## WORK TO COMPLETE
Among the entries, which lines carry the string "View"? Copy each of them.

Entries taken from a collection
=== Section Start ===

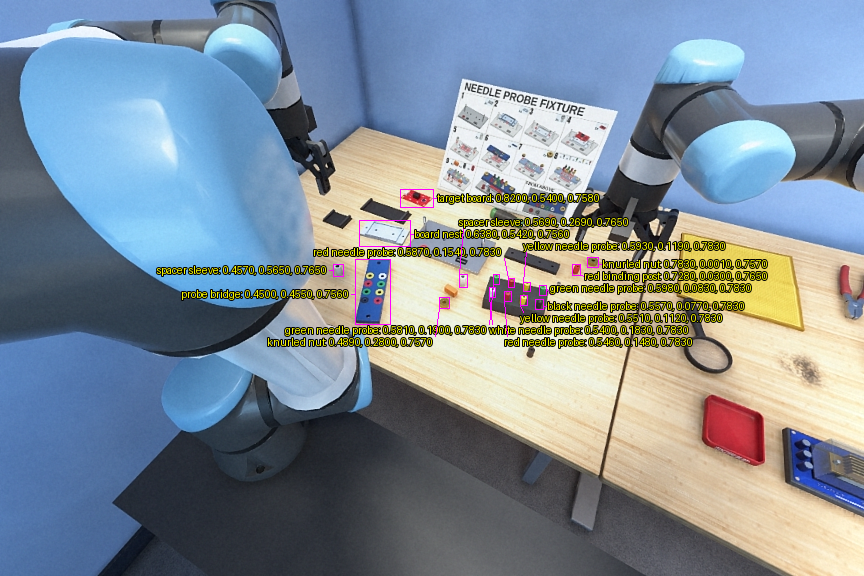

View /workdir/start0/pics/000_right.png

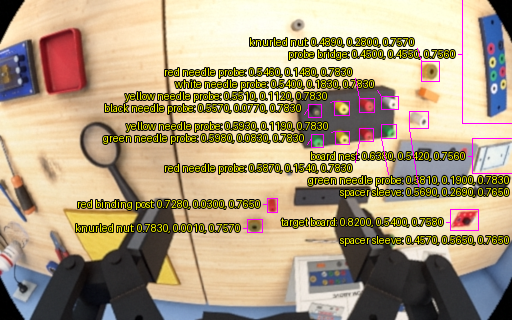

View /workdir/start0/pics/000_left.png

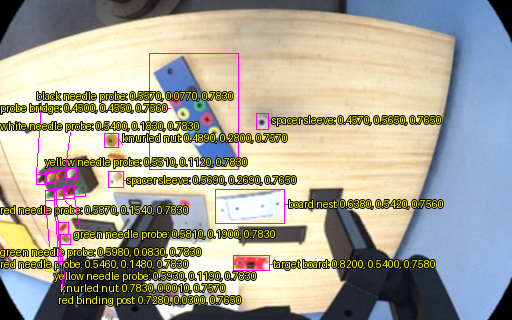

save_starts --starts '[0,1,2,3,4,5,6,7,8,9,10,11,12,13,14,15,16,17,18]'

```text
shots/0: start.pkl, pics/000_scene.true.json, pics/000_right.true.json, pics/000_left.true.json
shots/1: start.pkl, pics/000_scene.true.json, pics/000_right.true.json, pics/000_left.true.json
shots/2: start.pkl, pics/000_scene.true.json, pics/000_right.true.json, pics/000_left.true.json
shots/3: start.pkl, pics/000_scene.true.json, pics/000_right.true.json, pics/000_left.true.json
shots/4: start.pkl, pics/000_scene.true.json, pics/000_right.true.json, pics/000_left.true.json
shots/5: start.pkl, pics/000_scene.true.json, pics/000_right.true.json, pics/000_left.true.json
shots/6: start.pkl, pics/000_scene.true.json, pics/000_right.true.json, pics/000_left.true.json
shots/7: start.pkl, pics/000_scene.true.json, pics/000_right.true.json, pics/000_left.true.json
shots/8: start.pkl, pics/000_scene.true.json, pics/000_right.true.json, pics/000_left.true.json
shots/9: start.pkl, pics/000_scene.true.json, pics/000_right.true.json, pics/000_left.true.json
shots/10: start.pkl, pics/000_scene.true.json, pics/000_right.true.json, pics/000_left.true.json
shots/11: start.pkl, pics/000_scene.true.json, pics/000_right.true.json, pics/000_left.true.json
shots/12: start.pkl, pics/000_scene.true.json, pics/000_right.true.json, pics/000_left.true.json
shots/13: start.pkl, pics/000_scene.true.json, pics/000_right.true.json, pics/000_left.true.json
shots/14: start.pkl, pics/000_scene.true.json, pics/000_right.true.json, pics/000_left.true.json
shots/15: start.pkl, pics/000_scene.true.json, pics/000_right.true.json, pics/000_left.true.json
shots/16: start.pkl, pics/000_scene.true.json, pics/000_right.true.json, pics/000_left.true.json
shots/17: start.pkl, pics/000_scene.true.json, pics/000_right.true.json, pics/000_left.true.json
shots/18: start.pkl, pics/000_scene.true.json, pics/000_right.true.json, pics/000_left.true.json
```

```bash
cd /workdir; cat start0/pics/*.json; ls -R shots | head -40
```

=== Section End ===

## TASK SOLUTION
View /workdir/start0/pics/000_right.png
View /workdir/start0/pics/000_left.png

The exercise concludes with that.